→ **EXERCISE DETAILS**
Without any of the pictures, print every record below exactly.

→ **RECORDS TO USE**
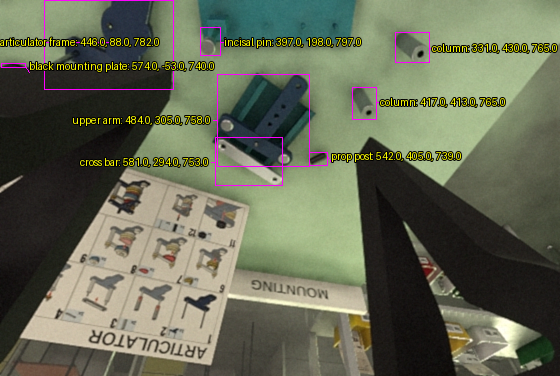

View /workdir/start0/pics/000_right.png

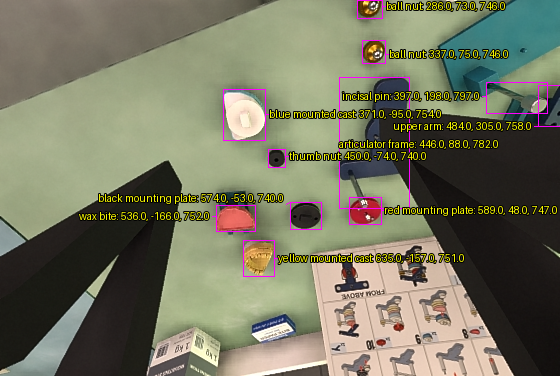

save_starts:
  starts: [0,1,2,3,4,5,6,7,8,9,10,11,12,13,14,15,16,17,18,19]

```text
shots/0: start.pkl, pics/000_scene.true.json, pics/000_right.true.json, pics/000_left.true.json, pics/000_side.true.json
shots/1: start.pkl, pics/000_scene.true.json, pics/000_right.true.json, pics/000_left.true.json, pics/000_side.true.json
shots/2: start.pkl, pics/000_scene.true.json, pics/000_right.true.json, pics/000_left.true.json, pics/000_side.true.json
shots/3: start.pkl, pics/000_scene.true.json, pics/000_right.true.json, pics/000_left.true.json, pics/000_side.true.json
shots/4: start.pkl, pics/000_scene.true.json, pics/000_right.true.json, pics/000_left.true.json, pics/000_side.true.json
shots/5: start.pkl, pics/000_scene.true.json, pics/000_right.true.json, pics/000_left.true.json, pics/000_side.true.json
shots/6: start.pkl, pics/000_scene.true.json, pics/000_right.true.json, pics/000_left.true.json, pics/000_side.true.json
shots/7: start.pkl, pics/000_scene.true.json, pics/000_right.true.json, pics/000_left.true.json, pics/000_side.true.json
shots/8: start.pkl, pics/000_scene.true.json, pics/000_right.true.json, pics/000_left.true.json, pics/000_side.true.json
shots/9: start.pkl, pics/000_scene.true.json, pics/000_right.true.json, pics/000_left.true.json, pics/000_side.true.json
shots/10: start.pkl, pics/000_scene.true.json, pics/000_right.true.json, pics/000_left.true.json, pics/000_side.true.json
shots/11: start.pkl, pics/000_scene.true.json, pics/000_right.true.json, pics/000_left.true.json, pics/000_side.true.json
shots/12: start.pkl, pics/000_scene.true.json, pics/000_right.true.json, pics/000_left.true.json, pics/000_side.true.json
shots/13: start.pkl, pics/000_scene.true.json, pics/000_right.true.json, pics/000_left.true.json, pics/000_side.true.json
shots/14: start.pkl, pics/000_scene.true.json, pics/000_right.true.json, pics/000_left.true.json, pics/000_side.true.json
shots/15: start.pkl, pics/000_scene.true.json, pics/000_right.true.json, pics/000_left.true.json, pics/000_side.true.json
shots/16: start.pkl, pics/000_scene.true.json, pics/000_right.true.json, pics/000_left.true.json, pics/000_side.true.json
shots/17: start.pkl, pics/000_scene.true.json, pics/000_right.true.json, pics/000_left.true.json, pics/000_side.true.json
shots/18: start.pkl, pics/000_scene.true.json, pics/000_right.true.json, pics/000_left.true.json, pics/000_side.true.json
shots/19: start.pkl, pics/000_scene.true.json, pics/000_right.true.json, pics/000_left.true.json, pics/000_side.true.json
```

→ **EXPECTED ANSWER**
View /workdir/start0/pics/000_right.png


save_starts:
  starts: [0,1,2,3,4,5,6,7,8,9,10,11,12,13,14,15,16,17,18,19]

```text
shots/0: start.pkl, pics/000_scene.true.json, pics/000_right.true.json, pics/000_left.true.json, pics/000_side.true.json
shots/1: start.pkl, pics/000_scene.true.json, pics/000_right.true.json, pics/000_left.true.json, pics/000_side.true.json
shots/2: start.pkl, pics/000_scene.true.json, pics/000_right.true.json, pics/000_left.true.json, pics/000_side.true.json
shots/3: start.pkl, pics/000_scene.true.json, pics/000_right.true.json, pics/000_left.true.json, pics/000_side.true.json
shots/4: start.pkl, pics/000_scene.true.json, pics/000_right.true.json, pics/000_left.true.json, pics/000_side.true.json
shots/5: start.pkl, pics/000_scene.true.json, pics/000_right.true.json, pics/000_left.true.json, pics/000_side.true.json
shots/6: start.pkl, pics/000_scene.true.json, pics/000_right.true.json, pics/000_left.true.json, pics/000_side.true.json
shots/7: start.pkl, pics/000_scene.true.json, pics/000_right.true.json, pics/000_left.true.json, pics/000_side.true.json
shots/8: start.pkl, pics/000_scene.true.json, pics/000_right.true.json, pics/000_left.true.json, pics/000_side.true.json
shots/9: start.pkl, pics/000_scene.true.json, pics/000_right.true.json, pics/000_left.true.json, pics/000_side.true.json
shots/10: start.pkl, pics/000_scene.true.json, pics/000_right.true.json, pics/000_left.true.json, pics/000_side.true.json
shots/11: start.pkl, pics/000_scene.true.json, pics/000_right.true.json, pics/000_left.true.json, pics/000_side.true.json
shots/12: start.pkl, pics/000_scene.true.json, pics/000_right.true.json, pics/000_left.true.json, pics/000_side.true.json
shots/13: start.pkl, pics/000_scene.true.json, pics/000_right.true.json, pics/000_left.true.json, pics/000_side.true.json
shots/14: start.pkl, pics/000_scene.true.json, pics/000_right.true.json, pics/000_left.true.json, pics/000_side.true.json
shots/15: start.pkl, pics/000_scene.true.json, pics/000_right.true.json, pics/000_left.true.json, pics/000_side.true.json
shots/16: start.pkl, pics/000_scene.true.json, pics/000_right.true.json, pics/000_left.true.json, pics/000_side.true.json
shots/17: start.pkl, pics/000_scene.true.json, pics/000_right.true.json, pics/000_left.true.json, pics/000_side.true.json
shots/18: start.pkl, pics/000_scene.true.json, pics/000_right.true.json, pics/000_left.true.json, pics/000_side.true.json
shots/19: start.pkl, pics/000_scene.true.json, pics/000_right.true.json, pics/000_left.true.json, pics/000_side.true.json
```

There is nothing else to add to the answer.